Although it’s hard to gauge the firm’s precise impact, associates of Precision Health Economics have often waded into the political fray. Last fall, big pharma spent more than $100 million successfully defeating a California referendum that would have controlled the prices of both generic and name-brand drugs. Testifying in September at a state Senate hearing on a generic drug, co-founder Goldman steered the discussion to name-brand drugs, such as the hepatitis C treatments, arguing that their prices should not be regulated.
“We have to ensure access to future innovation, and that’s going to require some recognition that if someone develops an innovative drug, they’re going to charge a lot for it,” Goldman said.
Prescription drugs on average cost more than twice as much in the U.S. as in other developed nations. That’s mostly due to name-brand drugs. They represent 10 percent of all prescriptions but account for almost three-quarters of the total amount spent on drugs in the U.S. Their prices have doubled in the past five years.
The U.S. grants drugmakers several years of market exclusivity for their products and remains one of the only industrialized countries that allows them to set their own prices. These protections have allowed the pharmaceutical industry to become one of the economy’s most profitable sectors, with margins double those of the auto and petroleum industries.
To justify the value of expensive drugs, the professors affiliated with Precision Health Economics rely on complicated economic models that purport to quantify the net social benefits that the drugs will create.
For one industry-funded hepatitis C study, Lakdawalla and nine co-authors, including three pharmaceutical company researchers, subtracted the costs of the treatment from the estimated dollar value of testing all patients and saving all livers and lives. By testing and treating all patients now, they concluded, society would gain $824 billion over 20 years.
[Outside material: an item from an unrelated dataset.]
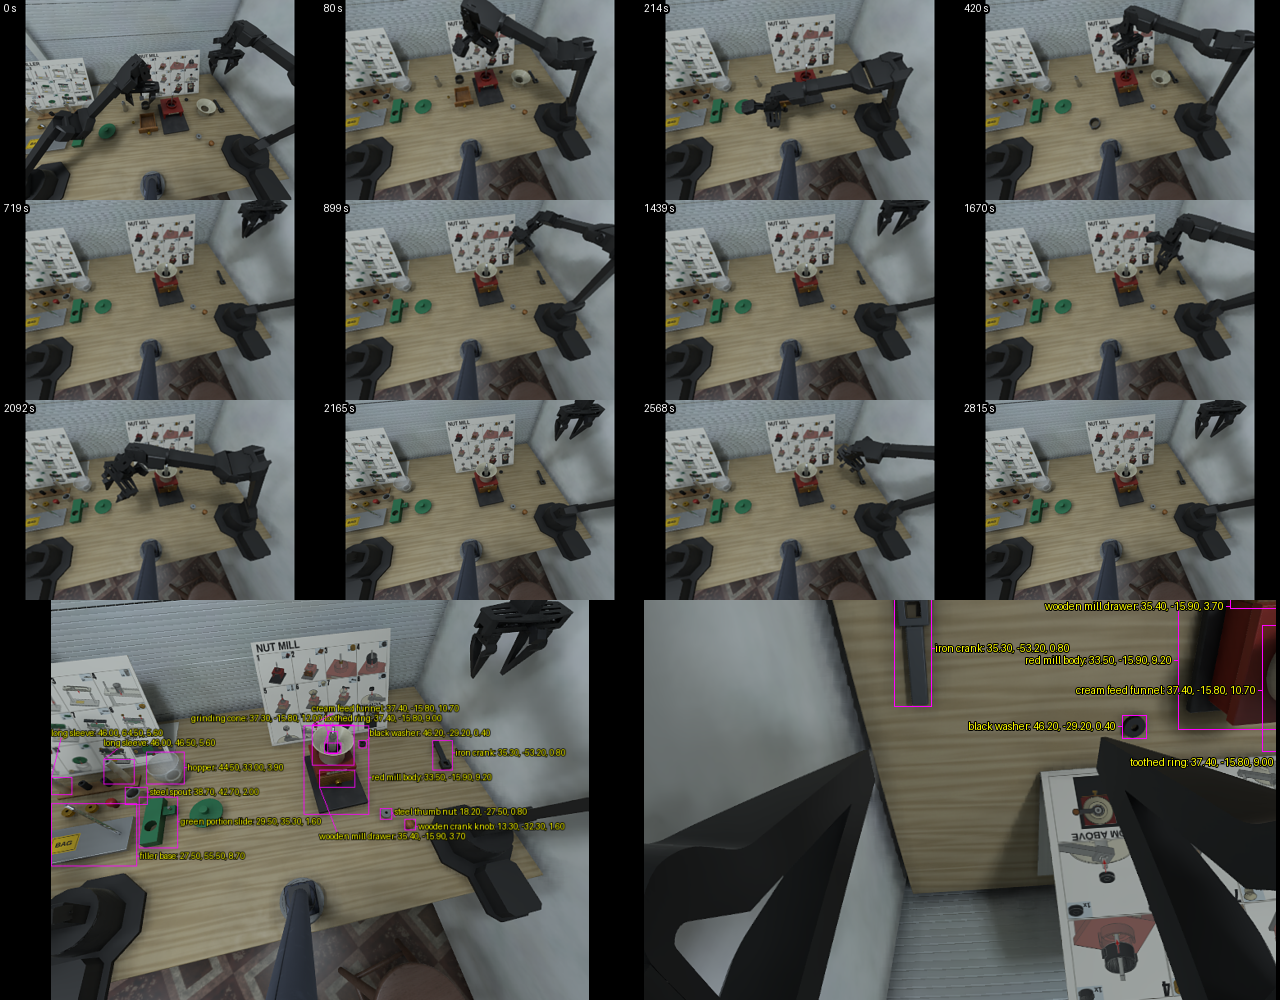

Critics have at times questioned the assumptions underlying the consultants’ economic models, such as the choice of patient populations, and suggested that some of their findings tilt toward their industry clients. For example, some have tried and failed to reproduce their results justifying the value of cancer treatments.
Precision Health Economics allows drugmakers to review articles by its academics prior to publication in academic journals, said a former business development manager of the consulting group. Such prior review is controversial in higher education because it can be seen as impinging on academic freedom.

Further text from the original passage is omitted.